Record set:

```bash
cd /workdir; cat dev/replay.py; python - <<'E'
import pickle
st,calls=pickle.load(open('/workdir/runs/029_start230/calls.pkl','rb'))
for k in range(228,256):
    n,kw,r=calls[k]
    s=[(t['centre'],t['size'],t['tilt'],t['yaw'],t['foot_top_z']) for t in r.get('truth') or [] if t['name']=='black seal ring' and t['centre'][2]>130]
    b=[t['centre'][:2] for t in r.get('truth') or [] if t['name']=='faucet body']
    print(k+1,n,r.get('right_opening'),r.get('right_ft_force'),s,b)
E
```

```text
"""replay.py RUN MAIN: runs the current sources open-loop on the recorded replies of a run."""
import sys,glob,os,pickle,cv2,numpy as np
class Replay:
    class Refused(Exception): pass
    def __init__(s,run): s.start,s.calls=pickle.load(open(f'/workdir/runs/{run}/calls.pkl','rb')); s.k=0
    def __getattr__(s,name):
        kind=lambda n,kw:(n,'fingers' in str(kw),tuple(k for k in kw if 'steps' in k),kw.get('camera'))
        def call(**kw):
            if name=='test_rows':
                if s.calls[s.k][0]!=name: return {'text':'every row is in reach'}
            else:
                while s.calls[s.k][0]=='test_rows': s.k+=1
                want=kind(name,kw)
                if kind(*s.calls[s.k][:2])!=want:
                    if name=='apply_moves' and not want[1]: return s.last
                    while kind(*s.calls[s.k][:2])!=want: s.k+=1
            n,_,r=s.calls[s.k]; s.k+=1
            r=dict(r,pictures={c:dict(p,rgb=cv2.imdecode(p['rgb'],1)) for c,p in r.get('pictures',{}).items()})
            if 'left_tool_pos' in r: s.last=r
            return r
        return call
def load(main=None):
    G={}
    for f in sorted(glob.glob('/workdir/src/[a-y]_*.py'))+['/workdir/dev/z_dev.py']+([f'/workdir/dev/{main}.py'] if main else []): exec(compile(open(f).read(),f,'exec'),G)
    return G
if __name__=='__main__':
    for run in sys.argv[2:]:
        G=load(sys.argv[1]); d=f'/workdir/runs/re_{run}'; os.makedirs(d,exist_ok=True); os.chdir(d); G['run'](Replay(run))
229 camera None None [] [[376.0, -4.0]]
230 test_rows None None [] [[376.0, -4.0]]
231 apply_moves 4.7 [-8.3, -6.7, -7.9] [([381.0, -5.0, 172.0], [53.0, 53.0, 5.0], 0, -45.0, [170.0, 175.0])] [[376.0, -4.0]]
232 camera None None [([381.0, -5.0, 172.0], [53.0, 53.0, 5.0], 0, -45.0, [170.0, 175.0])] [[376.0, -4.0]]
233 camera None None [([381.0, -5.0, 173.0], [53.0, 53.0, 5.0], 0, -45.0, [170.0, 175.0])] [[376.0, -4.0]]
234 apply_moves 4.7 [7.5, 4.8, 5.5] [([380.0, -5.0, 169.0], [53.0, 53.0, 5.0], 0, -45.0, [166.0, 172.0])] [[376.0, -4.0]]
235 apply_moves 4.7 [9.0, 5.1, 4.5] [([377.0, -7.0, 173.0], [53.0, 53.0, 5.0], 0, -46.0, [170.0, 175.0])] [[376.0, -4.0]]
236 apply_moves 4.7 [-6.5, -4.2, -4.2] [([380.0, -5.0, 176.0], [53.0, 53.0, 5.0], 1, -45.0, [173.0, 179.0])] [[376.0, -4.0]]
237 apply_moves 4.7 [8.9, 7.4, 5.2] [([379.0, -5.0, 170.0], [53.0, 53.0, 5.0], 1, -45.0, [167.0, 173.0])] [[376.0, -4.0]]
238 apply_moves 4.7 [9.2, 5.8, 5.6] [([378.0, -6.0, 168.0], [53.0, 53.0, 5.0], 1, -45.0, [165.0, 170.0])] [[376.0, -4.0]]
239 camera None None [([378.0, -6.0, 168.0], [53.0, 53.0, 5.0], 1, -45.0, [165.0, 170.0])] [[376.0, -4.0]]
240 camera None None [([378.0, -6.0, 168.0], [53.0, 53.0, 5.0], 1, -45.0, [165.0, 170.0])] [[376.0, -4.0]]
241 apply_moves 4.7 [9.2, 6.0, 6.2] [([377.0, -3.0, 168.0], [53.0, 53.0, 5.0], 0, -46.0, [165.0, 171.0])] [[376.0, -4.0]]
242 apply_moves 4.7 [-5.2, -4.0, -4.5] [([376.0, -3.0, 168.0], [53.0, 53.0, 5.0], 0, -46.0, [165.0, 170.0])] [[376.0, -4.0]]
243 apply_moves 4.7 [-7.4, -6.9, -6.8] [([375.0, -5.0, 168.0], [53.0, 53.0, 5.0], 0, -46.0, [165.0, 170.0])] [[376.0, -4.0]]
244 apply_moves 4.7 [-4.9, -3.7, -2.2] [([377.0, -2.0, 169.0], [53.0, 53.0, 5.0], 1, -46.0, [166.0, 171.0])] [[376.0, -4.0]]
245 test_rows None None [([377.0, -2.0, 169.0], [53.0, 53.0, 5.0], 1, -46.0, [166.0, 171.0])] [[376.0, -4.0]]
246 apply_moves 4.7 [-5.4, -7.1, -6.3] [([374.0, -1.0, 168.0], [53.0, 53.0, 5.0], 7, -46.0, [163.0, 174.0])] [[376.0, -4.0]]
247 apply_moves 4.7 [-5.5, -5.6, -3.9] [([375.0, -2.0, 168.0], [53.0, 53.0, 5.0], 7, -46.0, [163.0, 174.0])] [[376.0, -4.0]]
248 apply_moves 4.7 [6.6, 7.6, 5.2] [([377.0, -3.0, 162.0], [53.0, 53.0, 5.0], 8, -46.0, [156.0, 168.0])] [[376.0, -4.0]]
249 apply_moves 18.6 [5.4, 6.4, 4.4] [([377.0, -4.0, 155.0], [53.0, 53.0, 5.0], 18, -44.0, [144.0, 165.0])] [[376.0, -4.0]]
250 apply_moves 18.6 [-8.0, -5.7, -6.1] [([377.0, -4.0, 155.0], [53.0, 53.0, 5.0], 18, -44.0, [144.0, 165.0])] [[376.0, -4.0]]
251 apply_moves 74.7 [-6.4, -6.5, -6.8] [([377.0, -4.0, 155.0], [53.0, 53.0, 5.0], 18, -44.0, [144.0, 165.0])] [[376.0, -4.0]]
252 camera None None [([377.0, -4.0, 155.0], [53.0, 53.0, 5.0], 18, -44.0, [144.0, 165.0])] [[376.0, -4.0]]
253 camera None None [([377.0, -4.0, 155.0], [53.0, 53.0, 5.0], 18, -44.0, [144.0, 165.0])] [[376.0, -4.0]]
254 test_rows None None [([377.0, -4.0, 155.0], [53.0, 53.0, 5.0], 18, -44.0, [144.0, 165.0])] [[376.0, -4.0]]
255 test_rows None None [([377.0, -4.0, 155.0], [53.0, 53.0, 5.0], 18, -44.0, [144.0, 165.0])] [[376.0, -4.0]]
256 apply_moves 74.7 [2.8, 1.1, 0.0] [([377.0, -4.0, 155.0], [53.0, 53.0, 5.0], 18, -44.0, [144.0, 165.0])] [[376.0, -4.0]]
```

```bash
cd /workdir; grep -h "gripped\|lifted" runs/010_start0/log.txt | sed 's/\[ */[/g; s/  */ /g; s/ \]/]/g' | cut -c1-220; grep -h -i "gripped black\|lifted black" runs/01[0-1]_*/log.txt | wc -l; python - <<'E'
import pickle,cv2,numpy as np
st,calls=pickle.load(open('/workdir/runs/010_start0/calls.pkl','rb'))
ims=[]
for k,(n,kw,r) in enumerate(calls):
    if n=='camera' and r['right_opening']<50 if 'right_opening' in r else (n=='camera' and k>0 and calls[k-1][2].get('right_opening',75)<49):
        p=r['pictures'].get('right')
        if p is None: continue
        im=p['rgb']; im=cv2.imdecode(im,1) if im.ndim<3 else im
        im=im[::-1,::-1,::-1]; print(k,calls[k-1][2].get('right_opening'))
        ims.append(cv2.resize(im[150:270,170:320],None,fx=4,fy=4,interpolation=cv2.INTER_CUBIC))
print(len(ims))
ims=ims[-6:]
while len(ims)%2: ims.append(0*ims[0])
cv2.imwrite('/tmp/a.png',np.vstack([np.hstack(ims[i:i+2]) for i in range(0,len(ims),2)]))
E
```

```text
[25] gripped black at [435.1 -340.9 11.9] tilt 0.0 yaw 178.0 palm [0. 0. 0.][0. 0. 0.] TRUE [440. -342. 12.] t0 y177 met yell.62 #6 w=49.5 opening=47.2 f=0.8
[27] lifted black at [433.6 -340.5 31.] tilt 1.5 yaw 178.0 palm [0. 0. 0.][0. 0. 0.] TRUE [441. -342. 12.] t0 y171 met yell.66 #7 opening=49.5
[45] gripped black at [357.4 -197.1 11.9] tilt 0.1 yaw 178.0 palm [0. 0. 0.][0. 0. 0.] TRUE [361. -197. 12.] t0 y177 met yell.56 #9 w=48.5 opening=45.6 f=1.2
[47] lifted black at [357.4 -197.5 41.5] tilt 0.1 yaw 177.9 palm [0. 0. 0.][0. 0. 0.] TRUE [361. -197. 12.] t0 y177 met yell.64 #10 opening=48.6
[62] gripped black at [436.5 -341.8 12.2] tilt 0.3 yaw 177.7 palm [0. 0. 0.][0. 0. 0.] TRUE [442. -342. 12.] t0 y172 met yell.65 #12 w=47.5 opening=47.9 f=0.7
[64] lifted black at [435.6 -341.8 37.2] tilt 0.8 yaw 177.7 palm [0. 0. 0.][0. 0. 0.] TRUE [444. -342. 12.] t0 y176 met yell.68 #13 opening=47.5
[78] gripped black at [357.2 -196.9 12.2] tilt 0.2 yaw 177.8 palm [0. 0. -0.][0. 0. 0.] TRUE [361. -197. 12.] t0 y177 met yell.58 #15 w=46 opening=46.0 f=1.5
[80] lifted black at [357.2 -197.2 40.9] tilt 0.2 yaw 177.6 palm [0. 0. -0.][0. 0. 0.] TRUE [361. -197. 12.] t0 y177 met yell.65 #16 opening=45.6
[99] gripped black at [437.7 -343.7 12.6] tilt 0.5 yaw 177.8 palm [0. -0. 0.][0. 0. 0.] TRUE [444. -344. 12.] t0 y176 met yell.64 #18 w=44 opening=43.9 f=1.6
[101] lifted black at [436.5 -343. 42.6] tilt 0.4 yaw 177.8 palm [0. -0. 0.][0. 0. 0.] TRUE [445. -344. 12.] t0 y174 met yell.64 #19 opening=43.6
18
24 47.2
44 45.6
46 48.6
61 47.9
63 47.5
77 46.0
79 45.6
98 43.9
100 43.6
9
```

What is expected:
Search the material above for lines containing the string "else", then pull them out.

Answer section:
            else:
    for f in sorted(glob.glob('/workdir/src/[a-y]_*.py'))+['/workdir/dev/z_dev.py']+([f'/workdir/dev/{main}.py'] if main else []): exec(compile(open(f).read(),f,'exec'),G)
    if n=='camera' and r['right_opening']<50 if 'right_opening' in r else (n=='camera' and k>0 and calls[k-1][2].get('right_opening',75)<49):
        im=p['rgb']; im=cv2.imdecode(im,1) if im.ndim<3 else im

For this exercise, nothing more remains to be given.